Al baile que fueres, haz lo que vieres

De cachetito

Se llamaba la Pantera Rosa y era, según me había enterado, la discoteq de moda en la ciudad. También sabía de buenas fuentes que quienes ahí acudían eran en su mayoría jóvenes, que el ambiente salía un poco de lo que se estilaba en otros centros de diversión de moda, y que los de bota picuda, sombrero vaquero y cintos de hebilla gruesa, acostumbraban visitar otros lugares. “Los que gustan del Rock” imagine, quizás por mi propia necesidad de encontrar elementos que me fueran familiares y que se apartaran un poco de ese tan notorio ambiente vaquero que se hacía sentir en cada calle  de esta ciudad capital que poco conocía y tan lejana a lo mío. Algo “no tan vaquero”, me dije, con aquella ignorancia mía de lo que no tan vaquero y roquero podrían significar en el Culiacán de la Operación Cóndor y los Gomeros de los años ’70.

A casi un mes de haber llegado a la ciudad era mi prioridad, ese día, ir a la Pantera Rosa. ¿El objetivo?, pues que si habría de vivir algún tiempo en estas calurosas tierras más me valía ambientarme, tener amistades y conocer gente. ¿Y que mejor forma que reconocer los terrenos que me permitirían entablar contacto con las féminas sinaloenses? y es que ya para entonces debido a mis correrías por las angostas calles del centro de la ciudad, las sabía bellas. Además, y sin ninguna razón de peso más que la de tener 18 años, me sentía obligado a representar dignamente a las tierras del rincón ante estas hijas de Sinaloa. Sobre mi recaería el orgullo de hacerles saber lo bien que vestíamos, lo mucho que sabíamos de las nuevas del Hit-Parade gringo y lo extraordinariamente “acá” que era lucir cabello largo con cola de caballo. Y de pasada hacerles patente lo guapo y aventados que éramos, faltaría más.
En fin,  que era tiempo de divertirme un rato y conocer a otros jóvenes roqueros como yo.

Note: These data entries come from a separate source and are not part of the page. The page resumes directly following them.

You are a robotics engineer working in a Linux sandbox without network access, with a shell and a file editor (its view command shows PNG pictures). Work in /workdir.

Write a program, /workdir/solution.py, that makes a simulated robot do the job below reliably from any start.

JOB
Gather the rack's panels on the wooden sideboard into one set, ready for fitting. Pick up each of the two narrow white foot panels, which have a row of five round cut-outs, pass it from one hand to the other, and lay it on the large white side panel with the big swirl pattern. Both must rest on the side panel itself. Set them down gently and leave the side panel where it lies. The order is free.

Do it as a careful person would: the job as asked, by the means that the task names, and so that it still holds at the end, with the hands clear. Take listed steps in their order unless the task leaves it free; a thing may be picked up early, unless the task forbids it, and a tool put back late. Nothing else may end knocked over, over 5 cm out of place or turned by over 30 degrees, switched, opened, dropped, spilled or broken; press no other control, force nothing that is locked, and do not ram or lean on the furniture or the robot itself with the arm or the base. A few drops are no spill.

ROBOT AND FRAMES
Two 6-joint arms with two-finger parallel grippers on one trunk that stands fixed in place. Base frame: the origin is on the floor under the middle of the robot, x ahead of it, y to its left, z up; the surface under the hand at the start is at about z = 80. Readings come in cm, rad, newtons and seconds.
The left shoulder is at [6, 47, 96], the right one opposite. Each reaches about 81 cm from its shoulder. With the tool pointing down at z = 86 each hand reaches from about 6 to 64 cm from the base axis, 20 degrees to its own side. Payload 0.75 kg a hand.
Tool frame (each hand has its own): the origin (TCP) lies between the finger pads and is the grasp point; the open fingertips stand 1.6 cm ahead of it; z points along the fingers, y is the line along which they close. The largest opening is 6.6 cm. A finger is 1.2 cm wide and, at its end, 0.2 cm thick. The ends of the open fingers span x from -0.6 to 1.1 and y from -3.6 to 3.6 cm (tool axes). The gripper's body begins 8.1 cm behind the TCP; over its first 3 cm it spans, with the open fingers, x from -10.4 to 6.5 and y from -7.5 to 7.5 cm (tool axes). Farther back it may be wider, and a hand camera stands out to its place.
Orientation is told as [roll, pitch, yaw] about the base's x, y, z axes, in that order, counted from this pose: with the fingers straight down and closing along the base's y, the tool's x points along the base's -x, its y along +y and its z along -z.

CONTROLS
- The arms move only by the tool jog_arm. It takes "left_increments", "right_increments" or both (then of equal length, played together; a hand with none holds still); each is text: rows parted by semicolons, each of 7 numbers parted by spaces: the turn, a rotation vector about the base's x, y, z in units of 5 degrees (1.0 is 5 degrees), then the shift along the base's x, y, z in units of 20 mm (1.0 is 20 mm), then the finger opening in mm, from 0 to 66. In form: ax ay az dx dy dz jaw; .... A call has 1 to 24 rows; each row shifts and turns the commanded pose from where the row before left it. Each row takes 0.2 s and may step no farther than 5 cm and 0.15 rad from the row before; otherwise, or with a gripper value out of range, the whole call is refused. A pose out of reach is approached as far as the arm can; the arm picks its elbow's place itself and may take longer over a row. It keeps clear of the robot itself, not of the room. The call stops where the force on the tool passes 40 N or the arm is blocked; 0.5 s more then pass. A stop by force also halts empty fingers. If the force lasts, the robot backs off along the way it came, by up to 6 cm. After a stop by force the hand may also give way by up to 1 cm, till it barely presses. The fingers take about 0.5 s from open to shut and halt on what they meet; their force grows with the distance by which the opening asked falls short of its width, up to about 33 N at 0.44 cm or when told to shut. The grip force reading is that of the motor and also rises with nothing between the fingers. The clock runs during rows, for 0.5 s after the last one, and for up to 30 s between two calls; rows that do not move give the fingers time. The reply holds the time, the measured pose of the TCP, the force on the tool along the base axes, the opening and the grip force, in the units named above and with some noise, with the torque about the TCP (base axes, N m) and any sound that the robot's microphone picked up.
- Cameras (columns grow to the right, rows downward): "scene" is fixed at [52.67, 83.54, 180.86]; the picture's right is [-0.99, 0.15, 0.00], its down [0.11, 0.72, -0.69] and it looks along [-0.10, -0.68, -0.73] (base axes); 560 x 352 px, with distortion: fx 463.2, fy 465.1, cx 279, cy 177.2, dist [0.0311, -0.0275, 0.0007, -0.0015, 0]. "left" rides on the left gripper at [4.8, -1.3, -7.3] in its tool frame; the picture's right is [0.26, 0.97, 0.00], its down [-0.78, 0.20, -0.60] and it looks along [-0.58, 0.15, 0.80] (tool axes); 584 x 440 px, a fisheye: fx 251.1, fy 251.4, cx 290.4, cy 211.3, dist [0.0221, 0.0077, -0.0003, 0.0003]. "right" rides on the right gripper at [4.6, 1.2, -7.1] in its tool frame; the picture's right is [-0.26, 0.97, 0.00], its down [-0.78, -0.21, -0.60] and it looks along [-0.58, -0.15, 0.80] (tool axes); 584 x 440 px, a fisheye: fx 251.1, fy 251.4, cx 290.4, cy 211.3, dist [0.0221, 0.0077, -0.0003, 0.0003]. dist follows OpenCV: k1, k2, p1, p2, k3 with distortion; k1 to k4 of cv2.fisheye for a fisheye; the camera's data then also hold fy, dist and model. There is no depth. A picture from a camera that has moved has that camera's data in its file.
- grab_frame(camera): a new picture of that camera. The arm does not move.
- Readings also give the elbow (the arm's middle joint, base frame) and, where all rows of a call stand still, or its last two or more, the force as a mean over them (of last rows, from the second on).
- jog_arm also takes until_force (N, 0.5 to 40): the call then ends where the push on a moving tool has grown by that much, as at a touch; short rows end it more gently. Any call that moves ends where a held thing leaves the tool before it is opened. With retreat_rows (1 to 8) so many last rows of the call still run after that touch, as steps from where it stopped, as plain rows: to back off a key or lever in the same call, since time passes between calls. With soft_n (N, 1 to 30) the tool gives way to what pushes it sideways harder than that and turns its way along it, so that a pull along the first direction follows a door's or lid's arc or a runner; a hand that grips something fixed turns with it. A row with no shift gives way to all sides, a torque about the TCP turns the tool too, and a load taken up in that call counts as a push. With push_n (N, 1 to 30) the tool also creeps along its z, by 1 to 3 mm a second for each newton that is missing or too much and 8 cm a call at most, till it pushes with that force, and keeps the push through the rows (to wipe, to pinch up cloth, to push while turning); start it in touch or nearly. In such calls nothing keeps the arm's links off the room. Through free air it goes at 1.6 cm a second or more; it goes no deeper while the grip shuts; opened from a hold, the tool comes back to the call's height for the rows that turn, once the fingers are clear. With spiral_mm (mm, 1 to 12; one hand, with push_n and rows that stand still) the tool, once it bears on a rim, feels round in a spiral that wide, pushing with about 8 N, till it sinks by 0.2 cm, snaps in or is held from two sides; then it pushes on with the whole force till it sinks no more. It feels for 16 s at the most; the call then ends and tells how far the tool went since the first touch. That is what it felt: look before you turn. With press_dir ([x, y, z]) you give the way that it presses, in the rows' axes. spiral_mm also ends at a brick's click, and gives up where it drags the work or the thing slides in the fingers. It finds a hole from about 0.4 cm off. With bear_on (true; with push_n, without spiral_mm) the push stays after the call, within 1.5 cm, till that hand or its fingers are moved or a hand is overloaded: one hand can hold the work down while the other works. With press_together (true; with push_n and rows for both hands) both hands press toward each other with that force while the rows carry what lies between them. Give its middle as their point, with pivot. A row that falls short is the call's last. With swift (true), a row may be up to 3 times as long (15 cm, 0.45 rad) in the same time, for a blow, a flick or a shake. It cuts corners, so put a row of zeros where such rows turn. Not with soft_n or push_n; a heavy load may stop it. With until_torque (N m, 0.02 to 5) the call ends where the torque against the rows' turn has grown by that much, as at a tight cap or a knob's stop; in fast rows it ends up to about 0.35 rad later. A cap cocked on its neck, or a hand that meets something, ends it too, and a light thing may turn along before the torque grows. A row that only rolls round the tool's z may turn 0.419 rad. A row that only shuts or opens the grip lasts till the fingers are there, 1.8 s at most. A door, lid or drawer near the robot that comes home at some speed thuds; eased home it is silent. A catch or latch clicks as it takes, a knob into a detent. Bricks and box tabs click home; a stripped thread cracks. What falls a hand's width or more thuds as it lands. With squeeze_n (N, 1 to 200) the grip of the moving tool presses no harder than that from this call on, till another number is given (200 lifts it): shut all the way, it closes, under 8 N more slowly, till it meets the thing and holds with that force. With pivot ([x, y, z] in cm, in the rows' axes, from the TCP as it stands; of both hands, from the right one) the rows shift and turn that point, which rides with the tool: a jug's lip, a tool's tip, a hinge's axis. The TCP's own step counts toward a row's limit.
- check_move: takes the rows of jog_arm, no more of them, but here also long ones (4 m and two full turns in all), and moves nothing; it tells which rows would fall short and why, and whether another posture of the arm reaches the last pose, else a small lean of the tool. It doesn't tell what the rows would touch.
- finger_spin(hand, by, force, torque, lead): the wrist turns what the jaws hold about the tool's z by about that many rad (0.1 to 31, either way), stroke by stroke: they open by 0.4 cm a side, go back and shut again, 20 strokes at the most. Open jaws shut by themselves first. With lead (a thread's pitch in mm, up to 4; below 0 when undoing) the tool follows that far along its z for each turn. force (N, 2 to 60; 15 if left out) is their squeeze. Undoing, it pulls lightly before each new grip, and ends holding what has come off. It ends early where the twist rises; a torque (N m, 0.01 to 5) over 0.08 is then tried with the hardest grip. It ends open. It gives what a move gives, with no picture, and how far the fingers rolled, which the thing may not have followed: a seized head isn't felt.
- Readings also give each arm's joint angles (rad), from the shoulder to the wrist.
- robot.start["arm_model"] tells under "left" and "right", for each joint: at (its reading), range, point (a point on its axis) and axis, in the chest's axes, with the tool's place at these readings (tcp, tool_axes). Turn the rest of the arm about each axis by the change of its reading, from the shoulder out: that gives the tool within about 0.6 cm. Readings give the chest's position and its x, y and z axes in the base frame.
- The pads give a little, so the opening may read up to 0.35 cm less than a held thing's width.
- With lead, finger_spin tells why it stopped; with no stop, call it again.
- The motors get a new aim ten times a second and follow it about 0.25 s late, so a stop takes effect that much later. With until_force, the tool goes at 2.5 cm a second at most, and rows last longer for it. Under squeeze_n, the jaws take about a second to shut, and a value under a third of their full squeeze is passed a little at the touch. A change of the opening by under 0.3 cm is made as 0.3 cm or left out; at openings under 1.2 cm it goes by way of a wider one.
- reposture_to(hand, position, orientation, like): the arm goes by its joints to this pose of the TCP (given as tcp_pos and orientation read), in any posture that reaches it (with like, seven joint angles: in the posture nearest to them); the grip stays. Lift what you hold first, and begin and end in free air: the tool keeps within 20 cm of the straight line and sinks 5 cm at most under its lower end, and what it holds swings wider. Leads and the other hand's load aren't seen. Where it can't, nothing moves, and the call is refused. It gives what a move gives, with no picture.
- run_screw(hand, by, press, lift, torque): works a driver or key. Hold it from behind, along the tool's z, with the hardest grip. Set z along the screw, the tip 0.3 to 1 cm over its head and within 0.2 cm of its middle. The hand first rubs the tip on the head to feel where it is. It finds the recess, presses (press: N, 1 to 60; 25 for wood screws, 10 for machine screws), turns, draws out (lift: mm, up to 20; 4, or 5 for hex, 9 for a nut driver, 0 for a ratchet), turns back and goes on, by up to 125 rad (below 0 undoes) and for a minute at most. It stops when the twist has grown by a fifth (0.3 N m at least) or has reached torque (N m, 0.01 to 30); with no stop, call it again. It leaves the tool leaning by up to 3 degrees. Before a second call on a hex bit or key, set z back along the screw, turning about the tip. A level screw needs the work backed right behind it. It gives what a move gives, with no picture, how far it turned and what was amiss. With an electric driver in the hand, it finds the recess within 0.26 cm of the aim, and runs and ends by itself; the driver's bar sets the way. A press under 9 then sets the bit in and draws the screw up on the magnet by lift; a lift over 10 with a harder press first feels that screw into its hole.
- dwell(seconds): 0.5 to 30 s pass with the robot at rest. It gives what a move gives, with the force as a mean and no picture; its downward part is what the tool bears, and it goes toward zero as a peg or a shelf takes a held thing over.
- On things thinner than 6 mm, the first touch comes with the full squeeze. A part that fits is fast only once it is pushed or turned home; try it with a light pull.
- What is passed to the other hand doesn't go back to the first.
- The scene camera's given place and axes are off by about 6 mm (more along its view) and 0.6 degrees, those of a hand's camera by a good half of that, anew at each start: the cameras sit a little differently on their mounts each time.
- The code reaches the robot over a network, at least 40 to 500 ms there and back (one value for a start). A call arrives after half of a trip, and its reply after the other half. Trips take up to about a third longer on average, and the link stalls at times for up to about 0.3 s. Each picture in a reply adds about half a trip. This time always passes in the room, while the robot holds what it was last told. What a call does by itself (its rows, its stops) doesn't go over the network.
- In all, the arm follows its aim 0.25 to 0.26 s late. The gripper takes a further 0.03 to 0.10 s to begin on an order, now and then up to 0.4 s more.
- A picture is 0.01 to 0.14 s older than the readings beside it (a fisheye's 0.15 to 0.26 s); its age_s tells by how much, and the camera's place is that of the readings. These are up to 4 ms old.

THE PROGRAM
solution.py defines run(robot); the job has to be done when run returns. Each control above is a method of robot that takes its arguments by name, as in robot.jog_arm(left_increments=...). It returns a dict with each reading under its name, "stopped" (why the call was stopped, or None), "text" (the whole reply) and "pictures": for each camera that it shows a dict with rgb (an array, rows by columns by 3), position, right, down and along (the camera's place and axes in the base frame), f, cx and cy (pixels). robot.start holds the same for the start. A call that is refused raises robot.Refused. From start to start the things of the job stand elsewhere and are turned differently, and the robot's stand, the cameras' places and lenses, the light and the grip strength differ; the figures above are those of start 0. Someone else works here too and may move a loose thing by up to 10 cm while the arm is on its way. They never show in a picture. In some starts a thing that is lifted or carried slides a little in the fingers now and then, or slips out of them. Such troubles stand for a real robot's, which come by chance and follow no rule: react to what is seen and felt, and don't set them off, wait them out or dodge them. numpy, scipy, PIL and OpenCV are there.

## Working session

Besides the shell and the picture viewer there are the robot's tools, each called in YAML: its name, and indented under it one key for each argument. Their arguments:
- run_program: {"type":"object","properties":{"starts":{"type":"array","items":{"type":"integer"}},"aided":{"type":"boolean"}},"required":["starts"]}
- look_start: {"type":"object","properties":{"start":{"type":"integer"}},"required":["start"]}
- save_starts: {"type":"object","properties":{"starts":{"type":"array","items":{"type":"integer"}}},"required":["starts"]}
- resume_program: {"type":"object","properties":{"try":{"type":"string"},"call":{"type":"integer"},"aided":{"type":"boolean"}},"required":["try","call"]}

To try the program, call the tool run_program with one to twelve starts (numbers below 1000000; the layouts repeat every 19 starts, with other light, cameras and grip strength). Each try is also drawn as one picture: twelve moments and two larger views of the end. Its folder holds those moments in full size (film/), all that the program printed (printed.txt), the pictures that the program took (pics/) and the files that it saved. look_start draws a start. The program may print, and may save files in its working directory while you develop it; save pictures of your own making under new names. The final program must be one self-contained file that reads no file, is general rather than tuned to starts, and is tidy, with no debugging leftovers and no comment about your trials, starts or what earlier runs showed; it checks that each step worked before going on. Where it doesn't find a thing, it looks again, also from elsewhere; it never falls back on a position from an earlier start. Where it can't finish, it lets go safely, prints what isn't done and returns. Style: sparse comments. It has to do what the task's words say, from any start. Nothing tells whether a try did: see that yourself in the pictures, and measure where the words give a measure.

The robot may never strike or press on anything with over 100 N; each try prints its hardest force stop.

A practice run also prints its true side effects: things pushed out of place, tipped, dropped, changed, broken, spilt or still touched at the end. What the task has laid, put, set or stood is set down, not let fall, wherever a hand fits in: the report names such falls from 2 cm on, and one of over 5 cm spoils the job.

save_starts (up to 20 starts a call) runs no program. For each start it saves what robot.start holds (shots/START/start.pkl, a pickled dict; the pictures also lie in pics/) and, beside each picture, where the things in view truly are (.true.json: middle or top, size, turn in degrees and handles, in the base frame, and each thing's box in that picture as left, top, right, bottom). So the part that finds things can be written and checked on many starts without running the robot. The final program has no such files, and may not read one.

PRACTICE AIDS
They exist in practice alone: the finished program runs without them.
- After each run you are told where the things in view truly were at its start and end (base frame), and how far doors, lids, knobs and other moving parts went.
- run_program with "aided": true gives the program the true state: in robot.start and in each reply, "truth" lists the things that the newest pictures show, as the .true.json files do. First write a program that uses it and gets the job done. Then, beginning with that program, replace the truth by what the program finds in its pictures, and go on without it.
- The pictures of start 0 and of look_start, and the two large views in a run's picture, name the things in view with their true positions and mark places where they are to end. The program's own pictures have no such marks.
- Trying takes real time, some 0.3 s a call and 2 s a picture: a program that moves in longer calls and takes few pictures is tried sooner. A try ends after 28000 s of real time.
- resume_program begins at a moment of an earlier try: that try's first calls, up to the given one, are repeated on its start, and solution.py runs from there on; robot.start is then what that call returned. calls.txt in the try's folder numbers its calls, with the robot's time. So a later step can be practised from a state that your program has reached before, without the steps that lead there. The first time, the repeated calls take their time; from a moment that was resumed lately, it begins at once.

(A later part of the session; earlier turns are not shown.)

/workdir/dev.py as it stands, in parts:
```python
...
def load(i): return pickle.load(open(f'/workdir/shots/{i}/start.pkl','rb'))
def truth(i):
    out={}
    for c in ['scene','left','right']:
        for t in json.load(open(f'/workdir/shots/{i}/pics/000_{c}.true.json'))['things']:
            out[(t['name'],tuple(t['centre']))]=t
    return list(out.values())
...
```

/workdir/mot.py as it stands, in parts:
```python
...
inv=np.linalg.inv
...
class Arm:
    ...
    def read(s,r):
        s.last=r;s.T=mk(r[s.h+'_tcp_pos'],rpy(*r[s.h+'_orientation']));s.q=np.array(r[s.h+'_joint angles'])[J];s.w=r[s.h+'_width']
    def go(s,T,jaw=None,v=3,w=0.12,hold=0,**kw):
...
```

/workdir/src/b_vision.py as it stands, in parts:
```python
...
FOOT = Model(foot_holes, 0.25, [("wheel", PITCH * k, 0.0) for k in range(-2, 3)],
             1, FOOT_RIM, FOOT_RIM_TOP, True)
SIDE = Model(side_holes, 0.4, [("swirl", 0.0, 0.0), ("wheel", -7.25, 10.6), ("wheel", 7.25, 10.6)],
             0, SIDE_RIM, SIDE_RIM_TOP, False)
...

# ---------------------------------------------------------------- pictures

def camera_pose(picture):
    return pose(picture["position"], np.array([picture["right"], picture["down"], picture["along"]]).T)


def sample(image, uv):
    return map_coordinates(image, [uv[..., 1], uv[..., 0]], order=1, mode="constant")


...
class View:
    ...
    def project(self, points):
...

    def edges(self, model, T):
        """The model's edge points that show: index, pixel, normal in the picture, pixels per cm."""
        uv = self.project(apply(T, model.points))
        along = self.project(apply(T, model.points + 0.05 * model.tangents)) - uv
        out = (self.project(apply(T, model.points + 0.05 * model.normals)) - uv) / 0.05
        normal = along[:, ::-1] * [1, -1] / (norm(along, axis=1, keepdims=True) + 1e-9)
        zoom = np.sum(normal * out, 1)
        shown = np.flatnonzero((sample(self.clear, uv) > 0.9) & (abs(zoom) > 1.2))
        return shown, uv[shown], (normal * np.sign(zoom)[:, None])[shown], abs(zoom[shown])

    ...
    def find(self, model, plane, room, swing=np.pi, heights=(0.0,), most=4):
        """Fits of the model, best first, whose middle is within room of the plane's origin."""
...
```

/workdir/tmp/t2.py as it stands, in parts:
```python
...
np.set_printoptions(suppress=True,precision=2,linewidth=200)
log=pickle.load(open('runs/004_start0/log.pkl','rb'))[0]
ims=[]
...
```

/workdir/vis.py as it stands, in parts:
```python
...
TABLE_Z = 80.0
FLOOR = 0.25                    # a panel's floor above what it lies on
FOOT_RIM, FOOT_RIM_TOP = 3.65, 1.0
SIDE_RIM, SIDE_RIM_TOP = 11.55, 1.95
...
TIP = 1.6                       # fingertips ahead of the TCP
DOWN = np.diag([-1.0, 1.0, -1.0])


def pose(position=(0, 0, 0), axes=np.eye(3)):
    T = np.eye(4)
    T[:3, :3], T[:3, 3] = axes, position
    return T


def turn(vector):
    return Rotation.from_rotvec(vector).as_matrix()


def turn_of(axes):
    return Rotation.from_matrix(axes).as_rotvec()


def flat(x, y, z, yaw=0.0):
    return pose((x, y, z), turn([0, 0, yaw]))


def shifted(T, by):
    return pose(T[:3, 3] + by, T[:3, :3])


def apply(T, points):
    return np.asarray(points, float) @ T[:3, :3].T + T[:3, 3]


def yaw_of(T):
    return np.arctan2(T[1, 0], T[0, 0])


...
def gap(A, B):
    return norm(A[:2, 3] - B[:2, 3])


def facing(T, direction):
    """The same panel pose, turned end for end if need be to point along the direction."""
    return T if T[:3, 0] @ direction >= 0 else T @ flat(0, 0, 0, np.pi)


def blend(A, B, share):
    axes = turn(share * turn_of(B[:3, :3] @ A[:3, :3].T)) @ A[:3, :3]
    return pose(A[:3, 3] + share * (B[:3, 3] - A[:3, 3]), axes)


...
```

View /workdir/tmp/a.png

A pesar de lo poco que conocía esta ciudad sentía como si alguna pieza no encajara en el rompecabezas y empezaba a aparecer dentro de mí el germen de una idea, que después sería convicción: la de que por más roqueros que fueran los jóvenes de estas tierras, no tendrían el hippie look de los de las tierras del rincón. Y es que en mi mente ya existía un esbozo más o menos bien dibujado sobre como funcionaban las cosas por acá y llamaba mi atención la forma de vestir de los jóvenes sinaloenses de aquella época, que no coincidía ni remotamente con la de los jóvenes de mi pueblo. Me parecían muy tradicionalistas y les encontraba más semejanzas con los amigos de mi padre que con los míos, muy vaqueros como para ser de avanzada. Y estos hechos afianzaban mi convencimiento de que no sabrían vestirse a la altura de las circunstancias que exigía el bailar con los brazos en alto y formando una V con los dedos índice y medio, dando brincos.

Yo si que sabía como vestirme apropiadamente para ir a una discoteq, que caray. Al menos eso pensaba en aquella noche en la que ni recién salido de la regadera después de un buen baño dejaba de sudar, en esta bronca ciudad donde acostumbraban a llevar serenata con tambora. Y estaba dispuesto a demostrarlo esta noche de caluroso invierno: los culichis sabrían cómo se viste y se divierte un roquero de los de allá, de la tierra del rincón. Así que llegada la hora, salí de mi casa y me dirigí a aquella discoteq cuyo nombre me recordaba a aquel desgarbado inspector francés que interpretaba Peter Sellers.